Just swinging by - I am wondering why the test inputs all contain "NaN values for an entire slice" in the first place? Just not understanding the motivation for this test in the first place

sbillinge commented 1 month ago

Yes, I am with Bob on this. I still don't understand what the test is trying to achieve. this is what we want to get to the bottom of.

sbillinge commented 1 month ago

...to expand on that. Maybe we expect that we will encounter NaNs in some array and we don't want the code to crash when that happens for some reason. We decide to handle it by allowing this situation to proceed but to provide a warning to the user that this happened. One way to do that is to handle the NaNs but trigger a RunTimeWarning. In this case I would write a test to ensure this behavior. I would make an input array with NaN's then I would test that it doesn't crash but I would test that it produces a RunTimeWarning with the desired warning message. If it does, the test would pass and the testing framework would capture the warning so we would see it as a green dot and no warning. This is not happening so we need to fix the test, not change the code, which is working as expected (not crashing and triggering a runtime warning).
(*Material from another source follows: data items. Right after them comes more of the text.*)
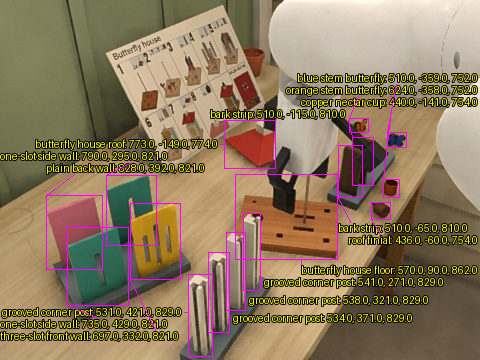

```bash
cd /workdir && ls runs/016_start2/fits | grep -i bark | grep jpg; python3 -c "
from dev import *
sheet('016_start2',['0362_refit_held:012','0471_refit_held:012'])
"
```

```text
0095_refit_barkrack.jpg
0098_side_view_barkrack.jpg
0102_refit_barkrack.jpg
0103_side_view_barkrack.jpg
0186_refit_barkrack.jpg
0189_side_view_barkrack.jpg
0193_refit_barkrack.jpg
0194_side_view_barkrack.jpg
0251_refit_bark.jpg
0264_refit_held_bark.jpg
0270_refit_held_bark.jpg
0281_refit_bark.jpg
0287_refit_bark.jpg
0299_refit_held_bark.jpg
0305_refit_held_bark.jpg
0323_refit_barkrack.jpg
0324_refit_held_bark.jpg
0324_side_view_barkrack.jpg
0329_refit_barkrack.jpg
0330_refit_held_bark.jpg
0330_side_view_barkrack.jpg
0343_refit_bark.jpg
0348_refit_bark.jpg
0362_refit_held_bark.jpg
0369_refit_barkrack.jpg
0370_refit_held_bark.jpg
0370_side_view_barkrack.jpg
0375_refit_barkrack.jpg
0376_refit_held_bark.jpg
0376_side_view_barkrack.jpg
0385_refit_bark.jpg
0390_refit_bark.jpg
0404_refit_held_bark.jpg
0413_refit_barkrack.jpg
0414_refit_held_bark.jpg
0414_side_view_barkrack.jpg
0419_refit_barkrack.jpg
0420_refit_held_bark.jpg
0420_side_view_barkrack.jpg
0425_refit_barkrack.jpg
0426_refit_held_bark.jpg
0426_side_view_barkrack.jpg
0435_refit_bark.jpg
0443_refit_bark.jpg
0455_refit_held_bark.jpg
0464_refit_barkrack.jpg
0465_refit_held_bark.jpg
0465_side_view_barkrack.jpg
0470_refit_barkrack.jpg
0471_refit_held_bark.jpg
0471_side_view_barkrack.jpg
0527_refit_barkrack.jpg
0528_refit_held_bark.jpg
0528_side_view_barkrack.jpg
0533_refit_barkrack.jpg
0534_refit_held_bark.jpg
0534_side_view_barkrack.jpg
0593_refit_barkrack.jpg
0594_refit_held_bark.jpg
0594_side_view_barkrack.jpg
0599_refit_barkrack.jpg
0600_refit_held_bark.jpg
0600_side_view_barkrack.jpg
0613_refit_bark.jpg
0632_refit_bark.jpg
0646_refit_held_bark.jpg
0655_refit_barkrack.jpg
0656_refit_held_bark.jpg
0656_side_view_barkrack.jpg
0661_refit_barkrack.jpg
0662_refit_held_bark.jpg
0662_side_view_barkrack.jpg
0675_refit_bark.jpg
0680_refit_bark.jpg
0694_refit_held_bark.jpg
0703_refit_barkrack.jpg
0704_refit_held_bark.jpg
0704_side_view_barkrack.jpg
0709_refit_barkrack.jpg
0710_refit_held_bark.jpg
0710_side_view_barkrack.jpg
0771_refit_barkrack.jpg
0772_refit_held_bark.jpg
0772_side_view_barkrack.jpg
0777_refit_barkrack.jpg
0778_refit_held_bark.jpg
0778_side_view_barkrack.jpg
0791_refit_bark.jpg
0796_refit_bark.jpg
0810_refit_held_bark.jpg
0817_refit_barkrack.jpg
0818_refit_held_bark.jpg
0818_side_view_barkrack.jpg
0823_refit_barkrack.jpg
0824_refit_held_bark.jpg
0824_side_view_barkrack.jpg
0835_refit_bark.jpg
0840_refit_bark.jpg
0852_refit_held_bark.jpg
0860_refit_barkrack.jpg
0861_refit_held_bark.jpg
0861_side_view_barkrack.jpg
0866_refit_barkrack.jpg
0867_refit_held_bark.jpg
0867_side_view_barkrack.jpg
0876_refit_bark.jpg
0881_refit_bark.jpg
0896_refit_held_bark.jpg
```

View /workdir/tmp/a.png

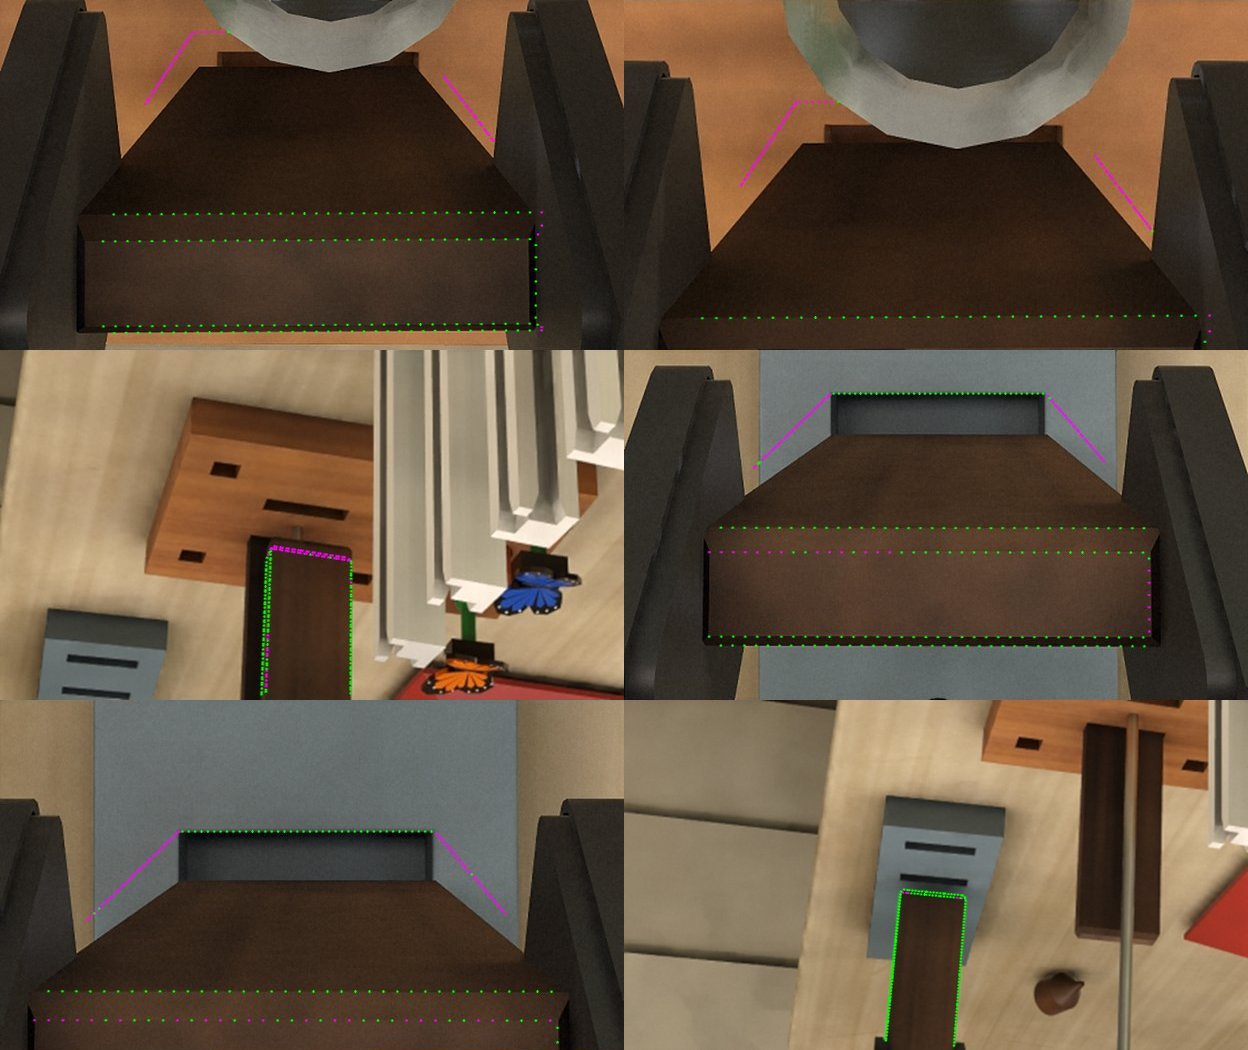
Another possibility is that I want the code to crash when it encounters NaN's, in which case I want the test to fail if it doesn't crash when the test gives it NaNs. In this case I need to update the code and the test here (the code is not crashing and the test is not failing when it doesn't crash). And so on....

But I am guessing and presenting different scenarios...what we want to do is have a conversation on here which is more along these lines. What behavior do we want the code to have in different scenarios...then we write tests to test that behavior. @cadenmyers13 I appreciate your work on this, but you are delving into the wrong thing...how the code methods work, not how we want our code to behave. Once we decide what behavior we want, we can look into the best way to implement that, in which case we want to get into different code methods that will deliver our desired behavior. Does that make sense?